- Origin: Tehran, Iran
- Genres: Pop
- Years active: 2006 - 2016
- Label: Avang Music
- Members: Khashayar Keivan Hamid
- Website: barobax.com

= Barobax =

Underground Iranian pop band

Barobax are an underground Iranian pop band with all three members (Khashayar Haghgoo, Keivan Haghgoo and Hamid Farouzmand) living in Tehran. They have an international following thanks to the Internet and Iranian satellite stations based outside Iran. Additionally, record labels such as Avang Music and M4 Records have distributed their music internationally.

Their album "Wag" was released in 2007. Filmed on location in Paris Café featuring Gamno, Barobax released Soosan Khanoom on January 16, 2010 which "inspired" the song featured in the Bollywood movie Agent Vinod - Pyaar ki Pungi by music director Pritam Chakraborty. Barobax filed a complaint of copyright infringement, however it was later withdrawn and an apology issued to Pritam Chakraborty with the statement "We do not want to get into any further legal issue and so we are withdrawing the case as we know that Mr. Pritam's lawyer is an expert in copyright laws and there will be strong criminal action otherwise made out against us...", some have suggested they were intimidated into withdrawing their complaint particularly due to the apologies wording though the matter appears settled for now.

==Name==
The name "Barobax" is a satirical reference to the pronunciation of the Persian bar-o-bach or bar-o-bacheha (بر و بچه‌ها, "guys" or "friends") by the wealthier uptown citizens of North Tehran.
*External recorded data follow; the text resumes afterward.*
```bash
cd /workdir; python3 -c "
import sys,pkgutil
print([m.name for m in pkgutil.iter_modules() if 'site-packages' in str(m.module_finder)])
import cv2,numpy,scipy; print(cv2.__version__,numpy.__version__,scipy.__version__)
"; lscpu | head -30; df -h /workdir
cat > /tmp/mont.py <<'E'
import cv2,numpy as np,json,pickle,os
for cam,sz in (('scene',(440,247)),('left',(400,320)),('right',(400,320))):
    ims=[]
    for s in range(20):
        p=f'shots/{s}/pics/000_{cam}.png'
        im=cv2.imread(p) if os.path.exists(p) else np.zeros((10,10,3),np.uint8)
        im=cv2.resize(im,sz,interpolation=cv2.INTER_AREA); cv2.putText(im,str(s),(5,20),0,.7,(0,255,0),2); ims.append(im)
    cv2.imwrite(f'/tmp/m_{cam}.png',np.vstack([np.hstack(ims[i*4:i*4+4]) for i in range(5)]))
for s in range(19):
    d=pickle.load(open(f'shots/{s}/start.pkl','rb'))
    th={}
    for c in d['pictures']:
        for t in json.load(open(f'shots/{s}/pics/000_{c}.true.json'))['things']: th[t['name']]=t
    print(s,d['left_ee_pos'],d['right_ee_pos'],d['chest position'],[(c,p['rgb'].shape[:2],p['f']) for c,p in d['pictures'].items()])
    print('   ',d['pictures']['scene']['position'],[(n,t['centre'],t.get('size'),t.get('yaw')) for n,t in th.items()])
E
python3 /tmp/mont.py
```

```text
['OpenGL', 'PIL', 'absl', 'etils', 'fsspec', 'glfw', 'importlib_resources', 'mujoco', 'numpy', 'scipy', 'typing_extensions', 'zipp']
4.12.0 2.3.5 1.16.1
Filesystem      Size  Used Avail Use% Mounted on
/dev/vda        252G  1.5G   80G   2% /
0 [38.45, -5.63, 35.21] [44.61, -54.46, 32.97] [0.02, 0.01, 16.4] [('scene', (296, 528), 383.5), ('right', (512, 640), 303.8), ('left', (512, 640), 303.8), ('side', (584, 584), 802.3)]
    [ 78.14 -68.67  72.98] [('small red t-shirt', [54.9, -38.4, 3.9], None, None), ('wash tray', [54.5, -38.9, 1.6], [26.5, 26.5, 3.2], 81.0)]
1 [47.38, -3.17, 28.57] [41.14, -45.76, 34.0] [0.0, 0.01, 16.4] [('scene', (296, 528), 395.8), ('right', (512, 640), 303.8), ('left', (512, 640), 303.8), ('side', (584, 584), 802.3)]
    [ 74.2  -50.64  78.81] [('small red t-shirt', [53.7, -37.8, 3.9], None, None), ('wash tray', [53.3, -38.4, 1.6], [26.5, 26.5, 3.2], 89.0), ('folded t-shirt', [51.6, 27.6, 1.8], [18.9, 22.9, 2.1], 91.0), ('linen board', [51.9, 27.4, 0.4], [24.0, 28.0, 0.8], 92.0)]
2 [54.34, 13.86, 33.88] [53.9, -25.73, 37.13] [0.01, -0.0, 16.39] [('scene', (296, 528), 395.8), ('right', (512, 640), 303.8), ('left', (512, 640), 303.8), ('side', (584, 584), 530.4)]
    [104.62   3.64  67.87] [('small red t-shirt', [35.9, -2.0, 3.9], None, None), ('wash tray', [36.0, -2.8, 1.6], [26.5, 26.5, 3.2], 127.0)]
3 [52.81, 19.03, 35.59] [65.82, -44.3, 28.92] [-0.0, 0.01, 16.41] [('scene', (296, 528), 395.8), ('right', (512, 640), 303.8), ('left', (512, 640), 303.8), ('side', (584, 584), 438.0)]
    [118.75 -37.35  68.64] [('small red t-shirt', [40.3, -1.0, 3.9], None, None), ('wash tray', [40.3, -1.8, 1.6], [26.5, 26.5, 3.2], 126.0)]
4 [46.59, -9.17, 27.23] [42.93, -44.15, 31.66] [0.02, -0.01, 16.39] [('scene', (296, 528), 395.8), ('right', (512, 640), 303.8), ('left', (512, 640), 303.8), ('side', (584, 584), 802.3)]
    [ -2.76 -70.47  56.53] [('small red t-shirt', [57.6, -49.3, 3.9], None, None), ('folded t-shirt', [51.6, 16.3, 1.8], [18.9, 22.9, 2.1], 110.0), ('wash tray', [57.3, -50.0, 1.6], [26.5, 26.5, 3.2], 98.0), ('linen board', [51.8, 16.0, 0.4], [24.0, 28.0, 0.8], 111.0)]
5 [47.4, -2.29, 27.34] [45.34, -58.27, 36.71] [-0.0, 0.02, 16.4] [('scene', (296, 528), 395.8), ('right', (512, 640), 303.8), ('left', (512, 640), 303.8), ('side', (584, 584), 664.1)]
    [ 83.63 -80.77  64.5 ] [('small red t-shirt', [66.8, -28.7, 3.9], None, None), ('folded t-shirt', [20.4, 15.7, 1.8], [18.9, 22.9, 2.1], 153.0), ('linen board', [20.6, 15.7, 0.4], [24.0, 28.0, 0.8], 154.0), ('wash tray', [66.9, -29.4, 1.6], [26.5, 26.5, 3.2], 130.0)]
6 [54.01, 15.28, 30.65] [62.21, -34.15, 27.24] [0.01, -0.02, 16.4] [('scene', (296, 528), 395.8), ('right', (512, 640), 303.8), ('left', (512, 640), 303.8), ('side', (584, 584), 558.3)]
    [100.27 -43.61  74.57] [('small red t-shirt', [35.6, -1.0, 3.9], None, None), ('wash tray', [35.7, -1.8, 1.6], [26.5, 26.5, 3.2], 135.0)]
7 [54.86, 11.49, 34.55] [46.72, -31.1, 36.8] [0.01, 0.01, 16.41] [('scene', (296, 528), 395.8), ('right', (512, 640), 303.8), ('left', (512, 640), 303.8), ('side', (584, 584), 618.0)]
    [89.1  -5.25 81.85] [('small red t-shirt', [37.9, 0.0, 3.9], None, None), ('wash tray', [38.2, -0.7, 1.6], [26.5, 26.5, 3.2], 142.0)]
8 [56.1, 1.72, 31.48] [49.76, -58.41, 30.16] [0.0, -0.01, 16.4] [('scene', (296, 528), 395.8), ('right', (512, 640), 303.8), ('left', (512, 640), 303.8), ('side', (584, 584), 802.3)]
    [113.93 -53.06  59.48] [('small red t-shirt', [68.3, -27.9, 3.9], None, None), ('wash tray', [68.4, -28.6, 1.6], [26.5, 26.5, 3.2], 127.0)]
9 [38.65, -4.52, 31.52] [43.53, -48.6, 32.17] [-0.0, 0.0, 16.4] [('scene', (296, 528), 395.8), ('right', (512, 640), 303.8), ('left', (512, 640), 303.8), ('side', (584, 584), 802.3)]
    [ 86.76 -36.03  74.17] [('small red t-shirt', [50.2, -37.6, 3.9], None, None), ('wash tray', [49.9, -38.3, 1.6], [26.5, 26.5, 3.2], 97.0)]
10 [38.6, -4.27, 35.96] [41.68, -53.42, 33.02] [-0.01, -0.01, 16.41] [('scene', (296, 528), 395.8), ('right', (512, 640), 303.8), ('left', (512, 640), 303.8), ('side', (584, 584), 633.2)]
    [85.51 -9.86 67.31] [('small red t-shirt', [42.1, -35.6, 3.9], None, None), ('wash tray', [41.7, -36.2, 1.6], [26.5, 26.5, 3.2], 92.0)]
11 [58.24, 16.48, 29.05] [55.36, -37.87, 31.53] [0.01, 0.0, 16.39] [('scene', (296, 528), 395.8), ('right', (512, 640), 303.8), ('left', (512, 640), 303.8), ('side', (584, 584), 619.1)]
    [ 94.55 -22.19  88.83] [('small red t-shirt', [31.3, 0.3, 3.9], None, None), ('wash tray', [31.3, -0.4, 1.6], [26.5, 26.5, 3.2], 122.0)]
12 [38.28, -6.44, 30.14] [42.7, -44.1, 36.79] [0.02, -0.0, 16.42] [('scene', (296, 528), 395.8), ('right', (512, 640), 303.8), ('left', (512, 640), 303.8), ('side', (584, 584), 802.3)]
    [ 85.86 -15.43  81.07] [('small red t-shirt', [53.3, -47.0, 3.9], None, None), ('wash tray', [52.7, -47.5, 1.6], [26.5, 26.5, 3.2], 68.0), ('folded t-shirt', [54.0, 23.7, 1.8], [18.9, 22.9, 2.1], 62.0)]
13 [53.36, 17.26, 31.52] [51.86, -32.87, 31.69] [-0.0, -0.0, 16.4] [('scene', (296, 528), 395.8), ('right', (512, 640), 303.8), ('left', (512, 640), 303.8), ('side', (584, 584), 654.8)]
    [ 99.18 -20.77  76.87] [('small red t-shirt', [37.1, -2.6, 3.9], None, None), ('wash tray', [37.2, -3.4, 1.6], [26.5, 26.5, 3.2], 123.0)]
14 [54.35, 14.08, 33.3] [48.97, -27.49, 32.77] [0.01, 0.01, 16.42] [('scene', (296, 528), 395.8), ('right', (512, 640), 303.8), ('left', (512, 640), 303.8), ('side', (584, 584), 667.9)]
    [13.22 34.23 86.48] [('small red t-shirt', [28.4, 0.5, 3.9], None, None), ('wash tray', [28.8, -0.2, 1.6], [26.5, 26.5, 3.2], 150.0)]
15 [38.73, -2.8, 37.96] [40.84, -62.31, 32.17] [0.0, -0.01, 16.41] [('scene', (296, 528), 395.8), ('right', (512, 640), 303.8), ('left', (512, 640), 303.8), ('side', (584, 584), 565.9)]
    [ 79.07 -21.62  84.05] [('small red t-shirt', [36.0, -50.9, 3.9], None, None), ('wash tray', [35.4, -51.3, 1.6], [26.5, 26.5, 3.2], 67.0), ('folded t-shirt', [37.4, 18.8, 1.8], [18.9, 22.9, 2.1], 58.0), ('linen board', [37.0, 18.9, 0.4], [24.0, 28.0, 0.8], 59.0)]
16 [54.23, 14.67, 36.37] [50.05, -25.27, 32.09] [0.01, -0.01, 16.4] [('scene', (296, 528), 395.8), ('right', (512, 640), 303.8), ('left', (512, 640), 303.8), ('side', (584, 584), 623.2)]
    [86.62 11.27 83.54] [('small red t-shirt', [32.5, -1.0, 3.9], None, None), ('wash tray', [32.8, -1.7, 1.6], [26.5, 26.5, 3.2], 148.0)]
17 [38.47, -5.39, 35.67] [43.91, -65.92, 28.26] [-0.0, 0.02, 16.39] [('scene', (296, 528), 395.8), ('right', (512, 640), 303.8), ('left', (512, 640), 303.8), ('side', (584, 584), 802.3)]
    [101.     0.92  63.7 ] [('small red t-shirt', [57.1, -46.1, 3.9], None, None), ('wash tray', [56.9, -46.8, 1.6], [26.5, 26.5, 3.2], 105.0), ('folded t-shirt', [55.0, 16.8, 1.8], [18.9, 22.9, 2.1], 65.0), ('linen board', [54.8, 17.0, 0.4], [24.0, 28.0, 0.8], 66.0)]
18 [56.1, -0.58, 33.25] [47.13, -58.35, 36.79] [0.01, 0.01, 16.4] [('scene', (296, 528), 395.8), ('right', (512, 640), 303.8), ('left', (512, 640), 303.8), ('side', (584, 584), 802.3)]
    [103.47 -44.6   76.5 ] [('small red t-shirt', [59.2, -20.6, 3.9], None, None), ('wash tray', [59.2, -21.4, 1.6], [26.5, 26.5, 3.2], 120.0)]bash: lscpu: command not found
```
This was later shortened to barobach (بروبچ) by uptown residents of Tehran and spread to downtown. The band used the sarcastic imitation of slang pronunciation by downtown folks barobax.

==Songs==
Some of the inspiration for the lyrics of their earlier songs came from the lyrics of old Iranian children's songs that the band heard from others, in addition to those lyrics that they created and those from other songs that they changed.